Smiddy was initially appointed as the Irish Free State's Representative in Washington in 1922. Following representations by the Free State's government to London and Washington, and in particular to tackle the problem of anti-Treaty propaganda, this role was officially recognised in 1924. From then until 1929, Smiddy served as Minister Plenipotentiary and Envoy Extraordinary to the United States of America for the Irish Free State.

Smiddy's appointment represented not only the establishment of the Irish Free State's first formal diplomatic relations with another country since secession from the UK, but also the first attempt by any British dominion or colony to appoint what would these days be regarded as an Ambassador to a third country.
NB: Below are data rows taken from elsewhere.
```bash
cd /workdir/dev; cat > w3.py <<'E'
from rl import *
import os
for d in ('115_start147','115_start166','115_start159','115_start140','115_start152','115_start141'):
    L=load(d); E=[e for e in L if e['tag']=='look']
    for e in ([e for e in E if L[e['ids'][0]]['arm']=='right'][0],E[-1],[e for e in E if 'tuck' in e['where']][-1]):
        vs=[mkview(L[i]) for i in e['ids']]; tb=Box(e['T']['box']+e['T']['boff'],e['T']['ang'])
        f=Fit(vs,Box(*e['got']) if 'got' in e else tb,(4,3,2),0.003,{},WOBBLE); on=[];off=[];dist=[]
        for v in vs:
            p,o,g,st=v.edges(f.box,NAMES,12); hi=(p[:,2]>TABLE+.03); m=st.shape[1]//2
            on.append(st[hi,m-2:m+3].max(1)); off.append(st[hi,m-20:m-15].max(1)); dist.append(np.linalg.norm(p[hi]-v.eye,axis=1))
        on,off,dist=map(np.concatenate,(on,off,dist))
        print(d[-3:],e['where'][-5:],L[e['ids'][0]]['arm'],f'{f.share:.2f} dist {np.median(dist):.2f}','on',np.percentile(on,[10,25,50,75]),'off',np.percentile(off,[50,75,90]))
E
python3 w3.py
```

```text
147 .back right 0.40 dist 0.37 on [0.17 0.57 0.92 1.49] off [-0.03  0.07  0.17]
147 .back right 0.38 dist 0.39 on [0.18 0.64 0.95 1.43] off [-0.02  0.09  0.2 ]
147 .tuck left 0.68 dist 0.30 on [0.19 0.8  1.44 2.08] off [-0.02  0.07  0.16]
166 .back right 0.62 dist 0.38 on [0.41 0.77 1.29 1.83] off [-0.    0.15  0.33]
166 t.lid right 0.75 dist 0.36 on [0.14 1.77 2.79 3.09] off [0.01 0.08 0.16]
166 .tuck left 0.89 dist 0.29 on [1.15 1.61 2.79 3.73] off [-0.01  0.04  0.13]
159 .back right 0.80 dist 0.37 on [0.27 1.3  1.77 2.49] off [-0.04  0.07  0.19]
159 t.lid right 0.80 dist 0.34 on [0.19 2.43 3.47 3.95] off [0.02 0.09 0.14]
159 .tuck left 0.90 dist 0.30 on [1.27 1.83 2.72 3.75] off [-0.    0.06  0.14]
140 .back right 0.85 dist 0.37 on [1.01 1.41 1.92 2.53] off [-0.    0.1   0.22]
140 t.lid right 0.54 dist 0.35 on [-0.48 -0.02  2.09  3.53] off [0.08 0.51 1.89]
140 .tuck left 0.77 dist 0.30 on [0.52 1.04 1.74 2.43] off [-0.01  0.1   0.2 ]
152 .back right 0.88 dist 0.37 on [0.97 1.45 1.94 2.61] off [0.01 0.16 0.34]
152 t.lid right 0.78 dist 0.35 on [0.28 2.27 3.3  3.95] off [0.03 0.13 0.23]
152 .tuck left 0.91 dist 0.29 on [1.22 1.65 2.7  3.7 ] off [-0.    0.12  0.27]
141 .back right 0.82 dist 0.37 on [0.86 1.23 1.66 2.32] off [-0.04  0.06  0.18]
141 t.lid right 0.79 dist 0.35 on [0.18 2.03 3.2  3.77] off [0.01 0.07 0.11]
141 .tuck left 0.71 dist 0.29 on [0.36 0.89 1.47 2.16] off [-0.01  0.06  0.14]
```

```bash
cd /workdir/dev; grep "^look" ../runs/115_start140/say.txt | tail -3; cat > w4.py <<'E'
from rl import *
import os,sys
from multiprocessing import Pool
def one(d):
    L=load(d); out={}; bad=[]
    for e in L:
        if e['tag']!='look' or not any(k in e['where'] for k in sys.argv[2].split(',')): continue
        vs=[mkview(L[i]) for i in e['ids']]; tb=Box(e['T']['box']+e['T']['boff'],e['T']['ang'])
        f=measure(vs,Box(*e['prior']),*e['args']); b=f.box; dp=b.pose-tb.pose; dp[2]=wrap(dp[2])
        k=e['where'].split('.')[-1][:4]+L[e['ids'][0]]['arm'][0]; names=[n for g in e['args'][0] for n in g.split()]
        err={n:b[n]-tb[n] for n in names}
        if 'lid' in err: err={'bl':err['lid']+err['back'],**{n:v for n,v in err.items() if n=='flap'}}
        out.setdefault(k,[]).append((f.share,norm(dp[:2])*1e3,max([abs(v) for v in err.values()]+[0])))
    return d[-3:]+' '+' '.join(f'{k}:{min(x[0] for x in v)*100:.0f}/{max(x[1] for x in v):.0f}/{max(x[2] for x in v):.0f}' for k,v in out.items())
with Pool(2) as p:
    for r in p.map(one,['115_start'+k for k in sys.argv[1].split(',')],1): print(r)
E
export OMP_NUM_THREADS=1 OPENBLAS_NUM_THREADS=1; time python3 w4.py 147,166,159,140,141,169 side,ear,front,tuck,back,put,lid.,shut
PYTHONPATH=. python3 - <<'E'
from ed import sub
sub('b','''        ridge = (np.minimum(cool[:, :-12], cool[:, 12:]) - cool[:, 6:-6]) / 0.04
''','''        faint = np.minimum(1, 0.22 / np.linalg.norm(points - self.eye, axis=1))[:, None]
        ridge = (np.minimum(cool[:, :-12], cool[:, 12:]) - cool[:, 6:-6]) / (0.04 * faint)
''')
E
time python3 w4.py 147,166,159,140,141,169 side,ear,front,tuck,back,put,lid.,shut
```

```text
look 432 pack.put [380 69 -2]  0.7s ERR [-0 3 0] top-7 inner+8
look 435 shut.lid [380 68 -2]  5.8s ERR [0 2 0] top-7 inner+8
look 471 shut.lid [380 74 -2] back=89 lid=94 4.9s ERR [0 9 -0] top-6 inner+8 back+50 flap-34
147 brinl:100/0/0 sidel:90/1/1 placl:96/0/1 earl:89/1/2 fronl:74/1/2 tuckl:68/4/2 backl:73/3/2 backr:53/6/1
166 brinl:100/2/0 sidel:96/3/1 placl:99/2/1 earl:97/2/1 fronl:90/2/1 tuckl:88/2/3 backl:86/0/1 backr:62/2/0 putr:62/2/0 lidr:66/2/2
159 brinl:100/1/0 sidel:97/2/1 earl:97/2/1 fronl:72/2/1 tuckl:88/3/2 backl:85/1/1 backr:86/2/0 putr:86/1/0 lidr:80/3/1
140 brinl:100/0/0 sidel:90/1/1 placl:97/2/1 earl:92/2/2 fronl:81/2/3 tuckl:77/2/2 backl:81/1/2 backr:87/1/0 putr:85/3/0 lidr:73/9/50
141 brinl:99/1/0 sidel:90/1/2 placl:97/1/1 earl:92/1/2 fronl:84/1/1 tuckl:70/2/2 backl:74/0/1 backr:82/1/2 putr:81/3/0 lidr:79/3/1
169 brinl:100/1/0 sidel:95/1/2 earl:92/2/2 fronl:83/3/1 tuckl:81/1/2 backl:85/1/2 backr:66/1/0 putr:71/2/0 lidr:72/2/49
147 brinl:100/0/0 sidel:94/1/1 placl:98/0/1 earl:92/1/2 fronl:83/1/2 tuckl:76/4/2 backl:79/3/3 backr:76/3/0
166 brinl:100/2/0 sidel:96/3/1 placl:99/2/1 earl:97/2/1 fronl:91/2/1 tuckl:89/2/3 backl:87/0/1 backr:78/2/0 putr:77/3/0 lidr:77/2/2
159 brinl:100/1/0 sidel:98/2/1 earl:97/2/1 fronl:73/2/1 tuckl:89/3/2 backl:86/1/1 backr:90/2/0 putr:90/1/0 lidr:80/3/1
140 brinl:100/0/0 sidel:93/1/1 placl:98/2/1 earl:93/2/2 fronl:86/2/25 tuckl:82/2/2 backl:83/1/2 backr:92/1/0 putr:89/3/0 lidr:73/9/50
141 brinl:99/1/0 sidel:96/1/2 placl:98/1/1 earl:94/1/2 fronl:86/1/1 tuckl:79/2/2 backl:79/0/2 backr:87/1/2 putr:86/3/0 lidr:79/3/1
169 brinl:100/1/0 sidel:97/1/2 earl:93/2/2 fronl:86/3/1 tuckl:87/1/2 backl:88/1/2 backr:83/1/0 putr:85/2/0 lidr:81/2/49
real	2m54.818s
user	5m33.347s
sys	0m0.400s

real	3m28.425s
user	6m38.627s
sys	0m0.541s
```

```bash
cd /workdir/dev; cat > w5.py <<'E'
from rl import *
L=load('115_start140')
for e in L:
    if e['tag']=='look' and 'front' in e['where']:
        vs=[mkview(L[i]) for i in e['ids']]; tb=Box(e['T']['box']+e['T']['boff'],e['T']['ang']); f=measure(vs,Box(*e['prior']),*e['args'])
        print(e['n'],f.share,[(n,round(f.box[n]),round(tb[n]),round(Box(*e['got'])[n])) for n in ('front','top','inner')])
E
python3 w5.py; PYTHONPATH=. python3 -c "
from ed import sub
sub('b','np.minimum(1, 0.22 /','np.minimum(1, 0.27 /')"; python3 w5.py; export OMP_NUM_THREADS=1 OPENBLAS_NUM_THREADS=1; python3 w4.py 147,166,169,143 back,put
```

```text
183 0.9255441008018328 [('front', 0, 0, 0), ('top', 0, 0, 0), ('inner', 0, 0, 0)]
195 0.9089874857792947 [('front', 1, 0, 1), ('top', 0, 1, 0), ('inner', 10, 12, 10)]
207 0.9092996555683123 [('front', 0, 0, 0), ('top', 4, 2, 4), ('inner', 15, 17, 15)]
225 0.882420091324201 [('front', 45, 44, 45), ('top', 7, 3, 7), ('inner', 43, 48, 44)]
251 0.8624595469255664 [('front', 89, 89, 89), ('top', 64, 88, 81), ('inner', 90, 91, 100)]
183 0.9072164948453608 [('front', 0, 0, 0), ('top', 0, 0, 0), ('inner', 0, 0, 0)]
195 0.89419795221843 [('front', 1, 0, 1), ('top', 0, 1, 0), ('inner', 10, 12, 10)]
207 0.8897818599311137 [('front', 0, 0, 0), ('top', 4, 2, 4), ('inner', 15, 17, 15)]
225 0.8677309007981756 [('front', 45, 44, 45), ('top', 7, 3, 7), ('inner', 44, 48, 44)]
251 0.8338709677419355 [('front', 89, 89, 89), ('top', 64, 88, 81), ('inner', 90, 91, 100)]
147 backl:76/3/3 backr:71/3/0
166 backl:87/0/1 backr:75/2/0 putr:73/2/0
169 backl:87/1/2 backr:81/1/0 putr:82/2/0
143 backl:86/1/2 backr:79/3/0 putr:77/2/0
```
The appointment was also a significant development in the domestic affairs of Irish Free State, as it was "part of an overall campaign to discredit Republican attacks on the integrity of the Free State and to strengthen the new state's position by formally demonstrating its essential independence from the United Kingdom."

==Later life==
Smiddy also served as the Irish Free State's High Commissioner to London (1929–30). He was a member of the Tariff Commission (1930–33) and then became chairman of the Commission on Agriculture (1939–1945). Thereafter, he served on various Boards, and was head of Combined Purchasing Section at the Department of Local Government and Public Health from 1933 to 1945. He was also Director of the Irish Central Bank (1943-1955).

Throughout the late 1930s and the 1940s, Smiddy advised the de Valera government on economic matters. In particular, he was instrumental in bringing about a universal child allowance.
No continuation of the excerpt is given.